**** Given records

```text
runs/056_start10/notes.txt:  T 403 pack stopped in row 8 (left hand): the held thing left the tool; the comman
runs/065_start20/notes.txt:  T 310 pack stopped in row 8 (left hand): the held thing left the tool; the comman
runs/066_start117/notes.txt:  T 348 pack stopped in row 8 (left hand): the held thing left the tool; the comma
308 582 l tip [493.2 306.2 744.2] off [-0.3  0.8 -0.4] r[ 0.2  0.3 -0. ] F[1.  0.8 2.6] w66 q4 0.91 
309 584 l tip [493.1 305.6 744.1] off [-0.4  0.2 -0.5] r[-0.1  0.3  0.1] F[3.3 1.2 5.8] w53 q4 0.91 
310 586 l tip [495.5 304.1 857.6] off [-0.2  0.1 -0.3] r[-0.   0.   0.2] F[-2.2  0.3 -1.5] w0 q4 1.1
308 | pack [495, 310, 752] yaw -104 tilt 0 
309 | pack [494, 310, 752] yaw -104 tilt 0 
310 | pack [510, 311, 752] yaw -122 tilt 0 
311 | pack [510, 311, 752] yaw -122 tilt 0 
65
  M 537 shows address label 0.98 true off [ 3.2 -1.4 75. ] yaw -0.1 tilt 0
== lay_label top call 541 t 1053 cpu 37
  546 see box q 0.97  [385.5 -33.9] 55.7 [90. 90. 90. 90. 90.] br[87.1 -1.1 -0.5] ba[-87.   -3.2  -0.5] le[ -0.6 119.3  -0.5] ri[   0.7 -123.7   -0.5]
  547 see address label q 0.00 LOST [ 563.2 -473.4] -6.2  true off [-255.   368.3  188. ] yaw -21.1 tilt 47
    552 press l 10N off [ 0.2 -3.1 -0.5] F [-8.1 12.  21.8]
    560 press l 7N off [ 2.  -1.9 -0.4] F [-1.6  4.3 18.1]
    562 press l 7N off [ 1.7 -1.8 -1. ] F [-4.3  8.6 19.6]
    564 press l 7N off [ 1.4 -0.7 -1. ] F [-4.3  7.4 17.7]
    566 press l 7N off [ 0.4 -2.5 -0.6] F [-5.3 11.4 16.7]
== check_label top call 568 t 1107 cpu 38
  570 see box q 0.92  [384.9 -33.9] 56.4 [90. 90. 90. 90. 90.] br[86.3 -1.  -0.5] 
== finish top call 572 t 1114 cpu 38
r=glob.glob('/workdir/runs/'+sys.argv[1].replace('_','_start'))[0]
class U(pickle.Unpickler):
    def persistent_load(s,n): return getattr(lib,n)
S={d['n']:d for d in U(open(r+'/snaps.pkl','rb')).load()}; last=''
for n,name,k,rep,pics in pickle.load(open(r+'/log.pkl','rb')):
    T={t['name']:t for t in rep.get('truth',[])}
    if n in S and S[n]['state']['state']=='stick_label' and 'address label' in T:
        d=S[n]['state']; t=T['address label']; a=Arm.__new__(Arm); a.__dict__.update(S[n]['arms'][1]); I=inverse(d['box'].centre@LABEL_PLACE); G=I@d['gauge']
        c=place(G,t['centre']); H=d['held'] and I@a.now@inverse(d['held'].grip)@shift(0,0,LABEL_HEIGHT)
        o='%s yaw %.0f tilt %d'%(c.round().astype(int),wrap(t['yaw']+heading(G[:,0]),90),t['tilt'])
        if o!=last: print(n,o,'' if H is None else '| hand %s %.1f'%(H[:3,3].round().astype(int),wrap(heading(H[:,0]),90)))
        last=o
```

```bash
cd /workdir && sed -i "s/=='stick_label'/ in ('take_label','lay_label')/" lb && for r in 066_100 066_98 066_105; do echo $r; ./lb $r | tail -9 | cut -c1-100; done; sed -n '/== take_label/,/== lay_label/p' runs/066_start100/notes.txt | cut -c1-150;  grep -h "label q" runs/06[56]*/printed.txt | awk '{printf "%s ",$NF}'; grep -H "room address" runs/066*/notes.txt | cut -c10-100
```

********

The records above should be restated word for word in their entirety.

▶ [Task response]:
```text
runs/056_start10/notes.txt:  T 403 pack stopped in row 8 (left hand): the held thing left the tool; the comman
runs/065_start20/notes.txt:  T 310 pack stopped in row 8 (left hand): the held thing left the tool; the comman
runs/066_start117/notes.txt:  T 348 pack stopped in row 8 (left hand): the held thing left the tool; the comma
308 582 l tip [493.2 306.2 744.2] off [-0.3  0.8 -0.4] r[ 0.2  0.3 -0. ] F[1.  0.8 2.6] w66 q4 0.91 
309 584 l tip [493.1 305.6 744.1] off [-0.4  0.2 -0.5] r[-0.1  0.3  0.1] F[3.3 1.2 5.8] w53 q4 0.91 
310 586 l tip [495.5 304.1 857.6] off [-0.2  0.1 -0.3] r[-0.   0.   0.2] F[-2.2  0.3 -1.5] w0 q4 1.1
308 | pack [495, 310, 752] yaw -104 tilt 0 
309 | pack [494, 310, 752] yaw -104 tilt 0 
310 | pack [510, 311, 752] yaw -122 tilt 0 
311 | pack [510, 311, 752] yaw -122 tilt 0 
65
  M 537 shows address label 0.98 true off [ 3.2 -1.4 75. ] yaw -0.1 tilt 0
== lay_label top call 541 t 1053 cpu 37
  546 see box q 0.97  [385.5 -33.9] 55.7 [90. 90. 90. 90. 90.] br[87.1 -1.1 -0.5] ba[-87.   -3.2  -0.5] le[ -0.6 119.3  -0.5] ri[   0.7 -123.7   -0.5]
  547 see address label q 0.00 LOST [ 563.2 -473.4] -6.2  true off [-255.   368.3  188. ] yaw -21.1 tilt 47
    552 press l 10N off [ 0.2 -3.1 -0.5] F [-8.1 12.  21.8]
    560 press l 7N off [ 2.  -1.9 -0.4] F [-1.6  4.3 18.1]
    562 press l 7N off [ 1.7 -1.8 -1. ] F [-4.3  8.6 19.6]
    564 press l 7N off [ 1.4 -0.7 -1. ] F [-4.3  7.4 17.7]
    566 press l 7N off [ 0.4 -2.5 -0.6] F [-5.3 11.4 16.7]
== check_label top call 568 t 1107 cpu 38
  570 see box q 0.92  [384.9 -33.9] 56.4 [90. 90. 90. 90. 90.] br[86.3 -1.  -0.5] 
== finish top call 572 t 1114 cpu 38
r=glob.glob('/workdir/runs/'+sys.argv[1].replace('_','_start'))[0]
class U(pickle.Unpickler):
    def persistent_load(s,n): return getattr(lib,n)
S={d['n']:d for d in U(open(r+'/snaps.pkl','rb')).load()}; last=''
for n,name,k,rep,pics in pickle.load(open(r+'/log.pkl','rb')):
    T={t['name']:t for t in rep.get('truth',[])}
    if n in S and S[n]['state']['state']=='stick_label' and 'address label' in T:
        d=S[n]['state']; t=T['address label']; a=Arm.__new__(Arm); a.__dict__.update(S[n]['arms'][1]); I=inverse(d['box'].centre@LABEL_PLACE); G=I@d['gauge']
        c=place(G,t['centre']); H=d['held'] and I@a.now@inverse(d['held'].grip)@shift(0,0,LABEL_HEIGHT)
        o='%s yaw %.0f tilt %d'%(c.round().astype(int),wrap(t['yaw']+heading(G[:,0]),90),t['tilt'])
        if o!=last: print(n,o,'' if H is None else '| hand %s %.1f'%(H[:3,3].round().astype(int),wrap(heading(H[:,0]),90)))
        last=o
```

```bash
cd /workdir && sed -i "s/=='stick_label'/ in ('take_label','lay_label')/" lb && for r in 066_100 066_98 066_105; do echo $r; ./lb $r | tail -9 | cut -c1-100; done; sed -n '/== take_label/,/== lay_label/p' runs/066_start100/notes.txt | cut -c1-150;  grep -h "label q" runs/06[56]*/printed.txt | awk '{printf "%s ",$NF}'; grep -H "room address" runs/066*/notes.txt | cut -c10-100
```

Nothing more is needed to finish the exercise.